> From: Zack Weinberg <[EMAIL PROTECTED]>
>> James E Wilson <[EMAIL PROTECTED]> writes:
>>
>>>   unnecessary, and error prone (as evidenced by string literal memory
>>>   references not being properly identified as READONLY, although their
>>>   equivalent array representations are treated properly for example?)
>> 
>> If true, that sounds like a bug.  This is the only interesting issue
>> here from my point of view.  You might consider filing a bug report into
>> bugzilla for this.  Or contributing a patch.
> 
> This might just be the special case for string constants in C, that
> their type is "char*" despite their being allocated in read-only
> memory.  Paul, before filing a bug, find out whether -Wwrite-strings
> makes this alleged misbehavior go away; if it does, it's not a bug.

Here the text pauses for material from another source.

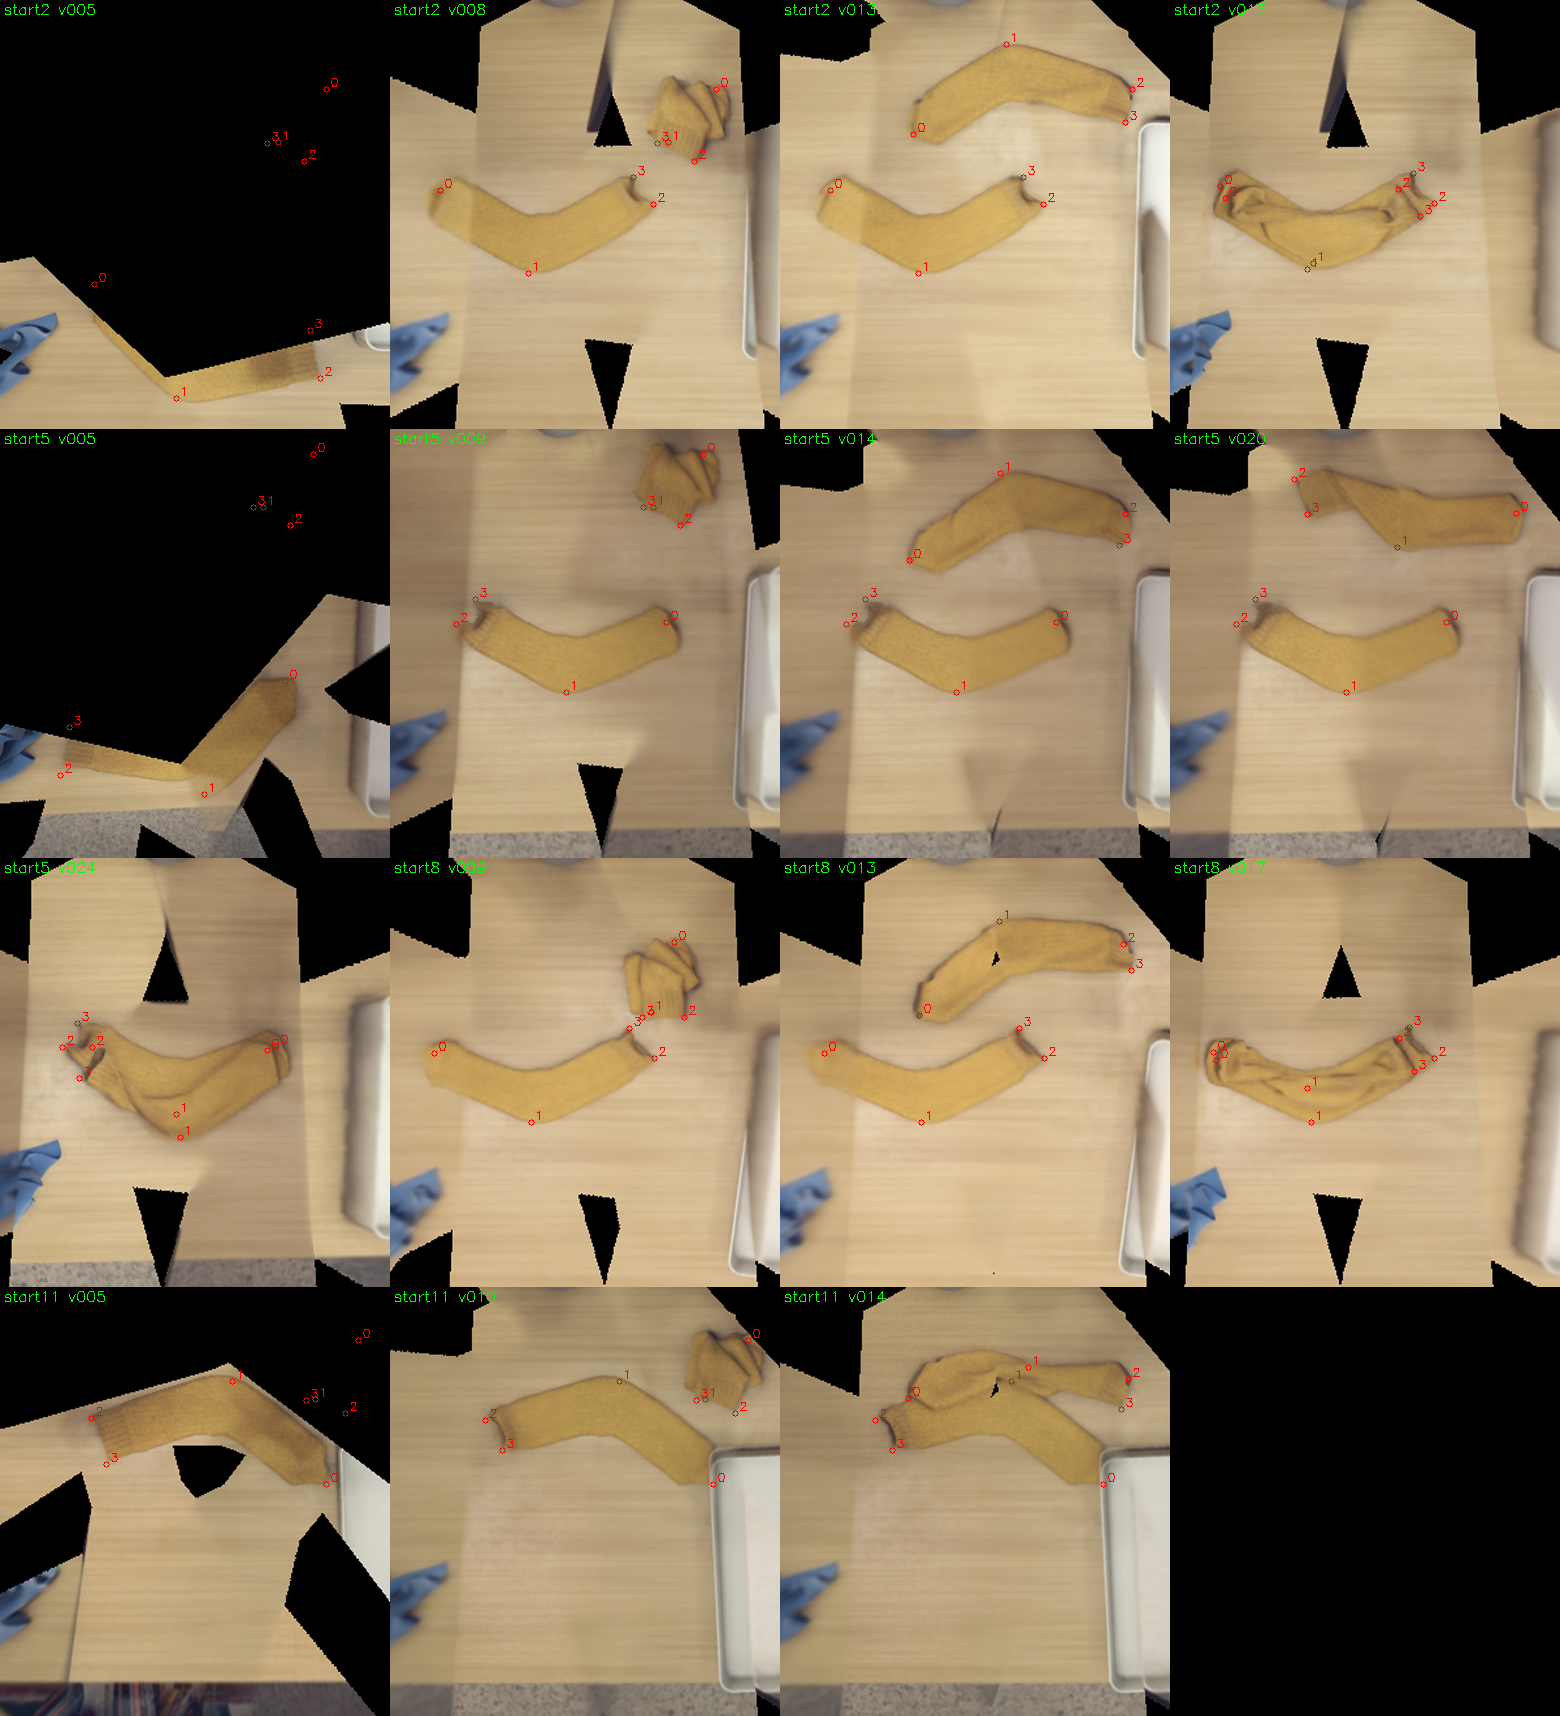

I just double checked, neither -Wwrite-strings nor -fconst-strings seems
to affect the READONLY attribute which should be associated with memory
references to static const strings; an earlier PR was already filed:
 
 http://gcc.gnu.org/bugzilla/show_bug.cgi?id=21018

(with respect to: -Wwrite-strings, I would have thought that the option,
 although presently depreciated and disabled by default, would only have
 enabled writes to string literal references be specified at the language
 front-end level, but not affect the READONLY attribute associated with
 them at the tree level, as regardless of the option enabling such writes
 to be accepted, the objects are still a static literal constants, and may
 simply not be physically writeable regardless of -Wwrite-strings?)